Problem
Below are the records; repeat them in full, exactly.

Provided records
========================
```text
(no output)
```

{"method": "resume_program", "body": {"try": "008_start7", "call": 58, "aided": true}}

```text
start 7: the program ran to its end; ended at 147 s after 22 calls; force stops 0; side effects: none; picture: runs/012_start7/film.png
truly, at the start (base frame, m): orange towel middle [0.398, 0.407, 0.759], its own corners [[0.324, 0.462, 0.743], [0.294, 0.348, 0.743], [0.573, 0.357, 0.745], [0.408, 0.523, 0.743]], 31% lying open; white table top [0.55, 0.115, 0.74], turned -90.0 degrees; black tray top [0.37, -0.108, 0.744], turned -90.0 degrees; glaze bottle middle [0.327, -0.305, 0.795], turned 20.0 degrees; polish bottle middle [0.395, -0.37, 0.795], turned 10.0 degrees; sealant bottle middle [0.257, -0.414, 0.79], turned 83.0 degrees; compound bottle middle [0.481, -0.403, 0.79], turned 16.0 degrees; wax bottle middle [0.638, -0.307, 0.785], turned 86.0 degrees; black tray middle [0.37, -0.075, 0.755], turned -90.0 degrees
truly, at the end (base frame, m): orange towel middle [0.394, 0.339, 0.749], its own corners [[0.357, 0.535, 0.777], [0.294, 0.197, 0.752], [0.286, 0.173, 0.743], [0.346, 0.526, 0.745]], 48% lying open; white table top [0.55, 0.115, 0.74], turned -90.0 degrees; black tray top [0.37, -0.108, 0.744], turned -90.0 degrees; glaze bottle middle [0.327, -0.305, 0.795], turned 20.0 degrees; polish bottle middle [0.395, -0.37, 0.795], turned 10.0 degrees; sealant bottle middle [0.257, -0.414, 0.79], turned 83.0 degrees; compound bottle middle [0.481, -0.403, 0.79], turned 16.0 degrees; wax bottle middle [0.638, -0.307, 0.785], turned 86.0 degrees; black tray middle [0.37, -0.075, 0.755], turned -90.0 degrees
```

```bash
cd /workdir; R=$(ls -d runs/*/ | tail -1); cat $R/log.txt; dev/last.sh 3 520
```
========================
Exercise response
```text
(no output)
```

{"method": "resume_program", "body": {"try": "008_start7", "call": 58, "aided": true}}

```text
start 7: the program ran to its end; ended at 147 s after 22 calls; force stops 0; side effects: none; picture: runs/012_start7/film.png
truly, at the start (base frame, m): orange towel middle [0.398, 0.407, 0.759], its own corners [[0.324, 0.462, 0.743], [0.294, 0.348, 0.743], [0.573, 0.357, 0.745], [0.408, 0.523, 0.743]], 31% lying open; white table top [0.55, 0.115, 0.74], turned -90.0 degrees; black tray top [0.37, -0.108, 0.744], turned -90.0 degrees; glaze bottle middle [0.327, -0.305, 0.795], turned 20.0 degrees; polish bottle middle [0.395, -0.37, 0.795], turned 10.0 degrees; sealant bottle middle [0.257, -0.414, 0.79], turned 83.0 degrees; compound bottle middle [0.481, -0.403, 0.79], turned 16.0 degrees; wax bottle middle [0.638, -0.307, 0.785], turned 86.0 degrees; black tray middle [0.37, -0.075, 0.755], turned -90.0 degrees
truly, at the end (base frame, m): orange towel middle [0.394, 0.339, 0.749], its own corners [[0.357, 0.535, 0.777], [0.294, 0.197, 0.752], [0.286, 0.173, 0.743], [0.346, 0.526, 0.745]], 48% lying open; white table top [0.55, 0.115, 0.74], turned -90.0 degrees; black tray top [0.37, -0.108, 0.744], turned -90.0 degrees; glaze bottle middle [0.327, -0.305, 0.795], turned 20.0 degrees; polish bottle middle [0.395, -0.37, 0.795], turned 10.0 degrees; sealant bottle middle [0.257, -0.414, 0.79], turned 83.0 degrees; compound bottle middle [0.481, -0.403, 0.79], turned 16.0 degrees; wax bottle middle [0.638, -0.307, 0.785], turned 86.0 degrees; black tray middle [0.37, -0.075, 0.755], turned -90.0 degrees
```

```bash
cd /workdir; R=$(ls -d runs/*/ | tail -1); cat $R/log.txt; dev/last.sh 3 520
```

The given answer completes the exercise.